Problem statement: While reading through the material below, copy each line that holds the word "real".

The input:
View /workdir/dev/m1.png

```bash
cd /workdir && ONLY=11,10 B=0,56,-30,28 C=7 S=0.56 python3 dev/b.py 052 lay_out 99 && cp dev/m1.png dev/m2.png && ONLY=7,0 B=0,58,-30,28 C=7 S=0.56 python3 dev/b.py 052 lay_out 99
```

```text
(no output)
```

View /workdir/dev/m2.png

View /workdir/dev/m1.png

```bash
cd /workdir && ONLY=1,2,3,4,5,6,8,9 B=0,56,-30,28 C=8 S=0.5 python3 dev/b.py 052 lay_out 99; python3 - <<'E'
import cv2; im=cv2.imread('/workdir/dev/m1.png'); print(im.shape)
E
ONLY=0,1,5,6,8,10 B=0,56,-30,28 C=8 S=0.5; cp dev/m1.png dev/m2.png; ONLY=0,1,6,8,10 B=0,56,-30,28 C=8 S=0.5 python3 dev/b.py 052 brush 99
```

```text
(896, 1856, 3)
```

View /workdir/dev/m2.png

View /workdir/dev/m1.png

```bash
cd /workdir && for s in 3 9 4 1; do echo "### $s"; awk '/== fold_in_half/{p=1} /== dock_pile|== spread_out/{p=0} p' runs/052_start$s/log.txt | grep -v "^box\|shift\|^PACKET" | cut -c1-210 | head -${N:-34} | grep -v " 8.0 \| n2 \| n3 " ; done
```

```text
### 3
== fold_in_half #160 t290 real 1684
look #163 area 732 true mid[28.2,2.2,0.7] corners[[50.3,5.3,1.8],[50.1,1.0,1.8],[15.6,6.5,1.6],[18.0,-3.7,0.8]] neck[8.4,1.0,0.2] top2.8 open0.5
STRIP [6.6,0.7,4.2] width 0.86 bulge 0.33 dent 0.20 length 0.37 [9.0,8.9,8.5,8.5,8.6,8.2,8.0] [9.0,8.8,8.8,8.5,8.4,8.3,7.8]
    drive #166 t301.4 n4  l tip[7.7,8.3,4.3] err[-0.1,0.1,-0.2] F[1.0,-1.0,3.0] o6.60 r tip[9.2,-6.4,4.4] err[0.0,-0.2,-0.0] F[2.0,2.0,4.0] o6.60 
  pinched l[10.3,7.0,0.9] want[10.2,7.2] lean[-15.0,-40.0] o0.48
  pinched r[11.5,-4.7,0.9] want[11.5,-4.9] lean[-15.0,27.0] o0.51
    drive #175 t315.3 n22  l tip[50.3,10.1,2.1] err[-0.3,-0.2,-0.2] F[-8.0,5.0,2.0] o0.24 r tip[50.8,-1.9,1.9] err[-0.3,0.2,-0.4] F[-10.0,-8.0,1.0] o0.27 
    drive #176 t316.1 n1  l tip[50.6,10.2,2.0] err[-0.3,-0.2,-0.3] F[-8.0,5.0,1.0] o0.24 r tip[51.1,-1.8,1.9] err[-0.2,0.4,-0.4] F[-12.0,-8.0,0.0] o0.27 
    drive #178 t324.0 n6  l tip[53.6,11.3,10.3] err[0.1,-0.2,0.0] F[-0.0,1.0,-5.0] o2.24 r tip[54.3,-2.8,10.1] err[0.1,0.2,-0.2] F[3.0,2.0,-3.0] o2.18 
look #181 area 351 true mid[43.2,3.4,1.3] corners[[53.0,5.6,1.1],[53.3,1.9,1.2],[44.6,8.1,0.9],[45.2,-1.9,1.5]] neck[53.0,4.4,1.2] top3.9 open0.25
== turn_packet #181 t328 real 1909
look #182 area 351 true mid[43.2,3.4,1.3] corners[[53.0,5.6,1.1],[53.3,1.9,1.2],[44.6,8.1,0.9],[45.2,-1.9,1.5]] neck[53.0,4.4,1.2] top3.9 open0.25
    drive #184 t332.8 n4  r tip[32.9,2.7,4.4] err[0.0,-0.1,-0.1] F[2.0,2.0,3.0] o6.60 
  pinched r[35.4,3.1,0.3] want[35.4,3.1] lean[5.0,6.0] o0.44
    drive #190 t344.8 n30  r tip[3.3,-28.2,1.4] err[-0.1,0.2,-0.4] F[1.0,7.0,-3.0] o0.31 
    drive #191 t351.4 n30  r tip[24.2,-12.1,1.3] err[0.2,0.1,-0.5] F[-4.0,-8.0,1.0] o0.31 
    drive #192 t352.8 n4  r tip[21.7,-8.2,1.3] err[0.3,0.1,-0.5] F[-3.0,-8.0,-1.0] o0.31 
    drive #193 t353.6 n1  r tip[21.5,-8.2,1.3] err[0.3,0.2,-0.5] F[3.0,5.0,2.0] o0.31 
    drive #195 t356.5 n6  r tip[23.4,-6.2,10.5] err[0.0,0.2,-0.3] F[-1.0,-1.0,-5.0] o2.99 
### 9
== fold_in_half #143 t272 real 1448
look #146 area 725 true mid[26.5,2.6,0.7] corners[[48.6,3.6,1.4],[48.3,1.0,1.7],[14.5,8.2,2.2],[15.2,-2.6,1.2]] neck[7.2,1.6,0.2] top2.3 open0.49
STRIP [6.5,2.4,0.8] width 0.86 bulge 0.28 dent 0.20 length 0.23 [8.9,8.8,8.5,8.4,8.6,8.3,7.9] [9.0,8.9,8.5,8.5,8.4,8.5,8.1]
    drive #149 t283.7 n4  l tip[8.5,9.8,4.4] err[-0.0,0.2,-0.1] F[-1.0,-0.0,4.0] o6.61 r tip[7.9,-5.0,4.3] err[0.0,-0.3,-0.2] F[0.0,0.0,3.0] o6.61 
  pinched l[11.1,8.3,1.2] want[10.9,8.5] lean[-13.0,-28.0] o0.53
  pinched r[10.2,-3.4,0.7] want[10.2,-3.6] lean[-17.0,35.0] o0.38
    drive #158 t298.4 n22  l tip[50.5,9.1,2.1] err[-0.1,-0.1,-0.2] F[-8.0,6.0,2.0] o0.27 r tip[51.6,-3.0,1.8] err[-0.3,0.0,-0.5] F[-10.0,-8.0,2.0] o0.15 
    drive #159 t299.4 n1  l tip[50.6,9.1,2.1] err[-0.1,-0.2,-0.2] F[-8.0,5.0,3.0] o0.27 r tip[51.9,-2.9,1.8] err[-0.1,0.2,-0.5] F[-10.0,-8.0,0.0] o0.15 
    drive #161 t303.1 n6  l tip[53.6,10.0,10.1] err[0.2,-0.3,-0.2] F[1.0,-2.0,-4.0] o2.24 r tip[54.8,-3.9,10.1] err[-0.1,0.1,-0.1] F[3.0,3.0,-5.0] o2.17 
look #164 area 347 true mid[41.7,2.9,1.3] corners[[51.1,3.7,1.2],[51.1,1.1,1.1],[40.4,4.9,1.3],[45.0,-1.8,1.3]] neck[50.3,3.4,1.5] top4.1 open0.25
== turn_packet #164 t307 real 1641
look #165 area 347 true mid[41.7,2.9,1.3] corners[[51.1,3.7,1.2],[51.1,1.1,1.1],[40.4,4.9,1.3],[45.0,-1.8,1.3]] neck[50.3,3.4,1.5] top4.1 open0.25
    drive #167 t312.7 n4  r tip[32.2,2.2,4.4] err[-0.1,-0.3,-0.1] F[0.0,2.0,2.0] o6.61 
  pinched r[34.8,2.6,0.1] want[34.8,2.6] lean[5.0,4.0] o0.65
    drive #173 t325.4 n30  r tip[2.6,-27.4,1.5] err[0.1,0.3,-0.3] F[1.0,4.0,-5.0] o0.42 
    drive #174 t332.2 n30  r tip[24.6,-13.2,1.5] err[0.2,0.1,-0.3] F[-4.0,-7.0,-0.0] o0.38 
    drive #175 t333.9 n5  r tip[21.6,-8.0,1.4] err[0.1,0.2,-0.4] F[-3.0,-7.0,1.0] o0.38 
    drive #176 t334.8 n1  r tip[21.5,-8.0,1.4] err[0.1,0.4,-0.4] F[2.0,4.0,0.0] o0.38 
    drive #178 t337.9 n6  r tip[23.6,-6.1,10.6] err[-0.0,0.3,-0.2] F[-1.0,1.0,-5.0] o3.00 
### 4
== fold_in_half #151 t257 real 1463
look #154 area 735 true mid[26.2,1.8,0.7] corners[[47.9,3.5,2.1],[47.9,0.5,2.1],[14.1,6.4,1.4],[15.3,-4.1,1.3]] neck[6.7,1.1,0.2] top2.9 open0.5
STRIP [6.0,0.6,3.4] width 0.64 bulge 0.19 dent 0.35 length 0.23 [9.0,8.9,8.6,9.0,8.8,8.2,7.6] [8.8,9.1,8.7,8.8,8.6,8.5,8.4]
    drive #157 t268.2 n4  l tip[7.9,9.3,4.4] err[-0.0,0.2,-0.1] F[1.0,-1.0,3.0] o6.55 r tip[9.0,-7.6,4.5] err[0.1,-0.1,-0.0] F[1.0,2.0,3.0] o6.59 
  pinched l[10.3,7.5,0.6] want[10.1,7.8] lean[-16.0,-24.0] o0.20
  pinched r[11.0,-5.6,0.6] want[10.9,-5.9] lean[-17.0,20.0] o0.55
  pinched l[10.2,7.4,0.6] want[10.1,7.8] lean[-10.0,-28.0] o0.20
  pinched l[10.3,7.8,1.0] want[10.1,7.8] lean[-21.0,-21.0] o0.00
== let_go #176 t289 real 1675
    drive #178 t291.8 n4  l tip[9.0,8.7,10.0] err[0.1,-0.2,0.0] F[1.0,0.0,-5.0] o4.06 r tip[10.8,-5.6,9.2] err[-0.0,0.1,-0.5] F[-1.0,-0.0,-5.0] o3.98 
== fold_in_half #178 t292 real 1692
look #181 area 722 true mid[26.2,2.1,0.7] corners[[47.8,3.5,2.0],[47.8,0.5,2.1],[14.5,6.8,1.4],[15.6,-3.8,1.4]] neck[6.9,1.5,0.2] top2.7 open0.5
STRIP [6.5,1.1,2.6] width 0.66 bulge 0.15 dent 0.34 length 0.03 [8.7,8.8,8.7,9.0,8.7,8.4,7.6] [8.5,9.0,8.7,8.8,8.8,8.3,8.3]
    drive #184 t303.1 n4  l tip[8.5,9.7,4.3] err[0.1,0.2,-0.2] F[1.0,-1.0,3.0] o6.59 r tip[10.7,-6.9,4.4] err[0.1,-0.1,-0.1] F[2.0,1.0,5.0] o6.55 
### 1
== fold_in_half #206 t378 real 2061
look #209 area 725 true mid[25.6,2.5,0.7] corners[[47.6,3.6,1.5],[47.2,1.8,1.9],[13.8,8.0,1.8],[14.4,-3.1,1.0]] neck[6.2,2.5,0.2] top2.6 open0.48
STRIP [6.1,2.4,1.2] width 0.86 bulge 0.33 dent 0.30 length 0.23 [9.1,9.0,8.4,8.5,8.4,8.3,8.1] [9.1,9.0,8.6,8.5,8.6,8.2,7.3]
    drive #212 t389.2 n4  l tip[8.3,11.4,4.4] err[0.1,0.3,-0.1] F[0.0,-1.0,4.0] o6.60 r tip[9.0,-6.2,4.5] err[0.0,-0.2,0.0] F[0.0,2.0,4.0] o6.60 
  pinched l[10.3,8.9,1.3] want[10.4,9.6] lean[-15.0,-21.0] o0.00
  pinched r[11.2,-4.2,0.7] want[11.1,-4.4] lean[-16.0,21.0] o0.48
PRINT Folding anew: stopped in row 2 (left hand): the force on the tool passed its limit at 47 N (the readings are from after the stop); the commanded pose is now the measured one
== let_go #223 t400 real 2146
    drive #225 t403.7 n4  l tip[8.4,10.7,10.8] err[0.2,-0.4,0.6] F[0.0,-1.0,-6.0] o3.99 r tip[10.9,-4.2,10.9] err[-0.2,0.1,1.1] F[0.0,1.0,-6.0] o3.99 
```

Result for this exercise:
== fold_in_half #160 t290 real 1684
== turn_packet #181 t328 real 1909
== fold_in_half #143 t272 real 1448
== turn_packet #164 t307 real 1641
== fold_in_half #151 t257 real 1463
== let_go #176 t289 real 1675
== fold_in_half #178 t292 real 1692
== fold_in_half #206 t378 real 2061
== let_go #223 t400 real 2146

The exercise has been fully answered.